Distill and Fine-tune: Effective Adaptation from a Black-box Source
Model
- URL: http://arxiv.org/abs/2104.01539v1
- Date: Sun, 4 Apr 2021 05:29:05 GMT
- Title: Distill and Fine-tune: Effective Adaptation from a Black-box Source
Model
- Authors: Jian Liang and Dapeng Hu and Ran He and Jiashi Feng
- Abstract summary: Unsupervised domain adaptation (UDA) aims to transfer knowledge in previous related labeled datasets (source) to a new unlabeled dataset (target)
We propose a novel two-step adaptation framework called Distill and Fine-tune (Dis-tune)
- Score: 138.12678159620248
- License: http://arxiv.org/licenses/nonexclusive-distrib/1.0/
- Abstract: To alleviate the burden of labeling, unsupervised domain adaptation (UDA)
aims to transfer knowledge in previous related labeled datasets (source) to a
new unlabeled dataset (target).
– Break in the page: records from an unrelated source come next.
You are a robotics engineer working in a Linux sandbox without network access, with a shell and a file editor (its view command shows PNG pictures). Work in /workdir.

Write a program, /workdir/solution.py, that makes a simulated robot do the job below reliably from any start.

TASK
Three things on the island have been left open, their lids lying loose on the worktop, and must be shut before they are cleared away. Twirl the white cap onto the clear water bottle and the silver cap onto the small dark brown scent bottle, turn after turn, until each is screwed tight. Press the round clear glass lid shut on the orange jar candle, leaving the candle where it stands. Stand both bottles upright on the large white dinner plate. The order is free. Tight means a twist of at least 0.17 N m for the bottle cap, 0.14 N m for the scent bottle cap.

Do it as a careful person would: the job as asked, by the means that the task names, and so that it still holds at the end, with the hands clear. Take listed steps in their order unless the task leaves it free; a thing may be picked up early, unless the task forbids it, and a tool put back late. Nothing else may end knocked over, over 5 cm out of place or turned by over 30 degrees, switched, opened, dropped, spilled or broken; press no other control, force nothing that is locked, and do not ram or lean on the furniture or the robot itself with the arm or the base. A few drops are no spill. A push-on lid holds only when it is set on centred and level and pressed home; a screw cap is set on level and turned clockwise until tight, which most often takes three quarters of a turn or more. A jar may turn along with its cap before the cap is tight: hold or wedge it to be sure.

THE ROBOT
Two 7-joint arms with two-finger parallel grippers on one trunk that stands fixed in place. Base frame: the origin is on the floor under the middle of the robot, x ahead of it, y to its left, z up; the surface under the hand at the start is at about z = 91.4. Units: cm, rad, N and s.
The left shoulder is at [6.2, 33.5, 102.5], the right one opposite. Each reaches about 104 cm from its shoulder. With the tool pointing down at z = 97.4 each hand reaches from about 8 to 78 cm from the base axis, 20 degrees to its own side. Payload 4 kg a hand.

Despite impressive progress, prior methods
always need to access the raw source data and develop data-dependent alignment
approaches to recognize the target samples in a transductive learning manner,
which may raise privacy concerns from source individuals. Several recent
studies resort to an alternative solution by exploiting the well-trained
white-box model instead of the raw data from the source domain, however, it may
leak the raw data through generative adversarial training. This paper studies a
practical and interesting setting for UDA, where only a black-box source model
(i.e., only network predictions are available) is provided during adaptation in
the target domain. Besides, different neural networks are even allowed to be
employed for different domains. For this new problem, we propose a novel
two-step adaptation framework called Distill and Fine-tune (Dis-tune).
Specifically, Dis-tune first structurally distills the knowledge from the
source model to a customized target model, then unsupervisedly fine-tunes the
distilled model to fit the target domain. To verify the effectiveness, we
consider two UDA scenarios (\ie, closed-set and partial-set), and discover that
Dis-tune achieves highly competitive performance to state-of-the-art
approaches.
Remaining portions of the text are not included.